11. El borracho y el ebrio (entonado).

Quien reza debe hacerlo con completa lucidez. A diferencia de muchos de los ritos paganos que se llevan a cabo en estado de éxtasis inducido por el alcohol y las drogas, nuestro encuentro con D´s se lleva a cabo con seriedad y profundidad de pensamiento. Esto es lo que la Torá ordenó a los cohanim (sacerdotes), en cuanto a que no ingresen a servir en el Sagrado Templo tras haber bebido vino (Vaikrá 10:8-11). De esto aprendieron nuestros sabios que el borracho y el ebrio tienen prohibido rezar.

El ebrio es quien está levemente influenciado por el alcohol, y por ende le cuesta un poco concentrarse y focalizar su pensamiento, empero aún es capaz de hablar delante del Rey sin menoscabar su real honor. Borracho es quien bebió mucho al punto de que no es capaz de hablar delante del Rey.

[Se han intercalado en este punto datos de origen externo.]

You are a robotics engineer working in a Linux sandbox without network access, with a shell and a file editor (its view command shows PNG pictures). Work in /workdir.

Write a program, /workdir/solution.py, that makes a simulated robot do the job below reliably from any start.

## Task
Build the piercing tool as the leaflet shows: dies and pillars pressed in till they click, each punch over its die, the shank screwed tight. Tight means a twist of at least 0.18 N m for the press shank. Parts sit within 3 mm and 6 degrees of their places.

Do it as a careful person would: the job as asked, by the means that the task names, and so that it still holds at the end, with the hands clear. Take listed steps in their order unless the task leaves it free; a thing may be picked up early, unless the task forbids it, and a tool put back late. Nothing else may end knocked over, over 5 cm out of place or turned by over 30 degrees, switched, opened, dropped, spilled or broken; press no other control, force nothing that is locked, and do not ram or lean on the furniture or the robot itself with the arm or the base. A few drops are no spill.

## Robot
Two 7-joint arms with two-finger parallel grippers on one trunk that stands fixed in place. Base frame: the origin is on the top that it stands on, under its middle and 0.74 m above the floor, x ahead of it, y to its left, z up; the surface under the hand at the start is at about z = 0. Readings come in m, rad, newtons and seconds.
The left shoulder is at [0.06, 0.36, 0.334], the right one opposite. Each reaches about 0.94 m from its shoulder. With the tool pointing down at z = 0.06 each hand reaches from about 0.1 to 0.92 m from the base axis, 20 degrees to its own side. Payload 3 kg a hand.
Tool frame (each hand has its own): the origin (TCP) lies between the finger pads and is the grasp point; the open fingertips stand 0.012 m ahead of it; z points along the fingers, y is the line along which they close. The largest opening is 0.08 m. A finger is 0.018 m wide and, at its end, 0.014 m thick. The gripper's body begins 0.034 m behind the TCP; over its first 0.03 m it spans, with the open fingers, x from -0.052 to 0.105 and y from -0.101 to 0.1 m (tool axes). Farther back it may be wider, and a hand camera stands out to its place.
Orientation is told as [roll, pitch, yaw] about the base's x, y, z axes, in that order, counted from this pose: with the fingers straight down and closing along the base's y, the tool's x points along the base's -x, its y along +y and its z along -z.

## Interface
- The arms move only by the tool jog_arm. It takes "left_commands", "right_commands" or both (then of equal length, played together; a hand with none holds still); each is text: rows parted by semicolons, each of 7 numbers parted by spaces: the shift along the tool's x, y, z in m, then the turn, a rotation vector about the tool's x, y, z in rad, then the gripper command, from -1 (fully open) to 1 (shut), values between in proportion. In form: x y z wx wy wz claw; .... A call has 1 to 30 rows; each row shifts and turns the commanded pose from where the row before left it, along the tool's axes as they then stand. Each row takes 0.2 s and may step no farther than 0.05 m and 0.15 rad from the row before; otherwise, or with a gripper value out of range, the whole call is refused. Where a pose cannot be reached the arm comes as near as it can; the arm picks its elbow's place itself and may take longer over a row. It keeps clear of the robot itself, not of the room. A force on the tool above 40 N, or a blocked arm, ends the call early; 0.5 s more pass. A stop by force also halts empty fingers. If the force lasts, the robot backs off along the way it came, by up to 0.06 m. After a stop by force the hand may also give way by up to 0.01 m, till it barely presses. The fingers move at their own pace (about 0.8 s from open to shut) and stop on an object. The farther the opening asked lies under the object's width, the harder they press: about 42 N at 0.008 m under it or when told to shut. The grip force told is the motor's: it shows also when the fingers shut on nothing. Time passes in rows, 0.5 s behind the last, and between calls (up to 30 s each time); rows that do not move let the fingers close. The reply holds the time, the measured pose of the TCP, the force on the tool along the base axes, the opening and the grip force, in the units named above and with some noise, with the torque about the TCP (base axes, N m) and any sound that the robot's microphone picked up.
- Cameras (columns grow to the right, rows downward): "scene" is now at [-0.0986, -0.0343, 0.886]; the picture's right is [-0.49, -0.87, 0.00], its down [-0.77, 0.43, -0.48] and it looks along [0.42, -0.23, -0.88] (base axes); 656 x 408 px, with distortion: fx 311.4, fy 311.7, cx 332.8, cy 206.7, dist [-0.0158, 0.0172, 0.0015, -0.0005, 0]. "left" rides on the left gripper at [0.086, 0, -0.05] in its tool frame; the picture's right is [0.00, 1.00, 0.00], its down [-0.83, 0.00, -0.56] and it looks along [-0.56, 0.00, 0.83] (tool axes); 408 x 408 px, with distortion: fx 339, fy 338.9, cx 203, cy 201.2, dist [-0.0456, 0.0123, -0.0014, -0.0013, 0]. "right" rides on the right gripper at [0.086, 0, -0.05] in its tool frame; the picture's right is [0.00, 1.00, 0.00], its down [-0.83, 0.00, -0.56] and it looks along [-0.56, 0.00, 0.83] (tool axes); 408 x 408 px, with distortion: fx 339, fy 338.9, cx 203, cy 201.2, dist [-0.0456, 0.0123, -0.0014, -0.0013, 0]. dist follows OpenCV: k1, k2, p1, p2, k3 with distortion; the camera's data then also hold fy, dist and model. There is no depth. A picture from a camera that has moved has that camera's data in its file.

A posteriori, un ebrio que rezó, por cuanto que puede hablar delante del Rey, cumplió con su deber preceptivo. Asimismo, si alguien comienza a rezar y luego recuerda que está ebrio, habrá de completar su plegaria (Eliahu Rabá, Kaf HaJaím 99:2). Empero un borracho que por error comenzó a rezar, debe cesar de inmediato, puesto que su plegaria es aborrecible. Inclusive si alcanzó a completar toda la plegaria, no cumplió con su deber preceptivo. Y si se le pasa el efecto etílico tornándose sobrio antes de que concluya el tiempo del rezo, deberá volver a rezar en regla (Shulján Aruj 99:1).

Nuestros sabios dijeron que quien bebe un «reviit» de vino (86 ml.) se lo considera ebrio y si camina un «mil» (aprox. un kilómetro) el efecto del alcohol se le pasará (Talmud Babilonio Tratado de Eruvín 64(B)). Empero desconocemos cómo equiparar los vinos de antaño con nuestros vinos actuales y por lo tanto la regla general es que mientras la persona se sienta afectada (mareada) por el vino se la considera ebria y cuando se sienta lúcida podrá rezar (Shulján Aruj 99:3, Mishná Berurá 2).

Según el Ramá, dado que  a lo largo de las generaciones la concentración en el rezo ha decaído, no se debe ser demasiado puntilloso en este tema, por lo que quien está ligeramente ebrio hay que permitirle rezar, más aún cuando lo hace con un libro de oraciones (Sidur), razón por la cual no se teme que se equivoque en su plegaria. Se acostumbra a confiar en el criterio del Ramá cuando el tiempo del rezo está por concluir (Mishná Berurá 99:3 y 17, ver Kaf HaJaím 22). Hay quienes agregan que esta idea es aplicable cuando se corre el riesgo de perder un rezo público por lo que es mejor que el ebrio participe del servicio (ver Ishei Israel 22:18). En Purim, dado que es preceptivo beber alcohol se acostumbra a flexibilizar la norma respecto del ebrio, para que no se pierda el «Minián» (ver Peninei Halajá Zmanim 16:14).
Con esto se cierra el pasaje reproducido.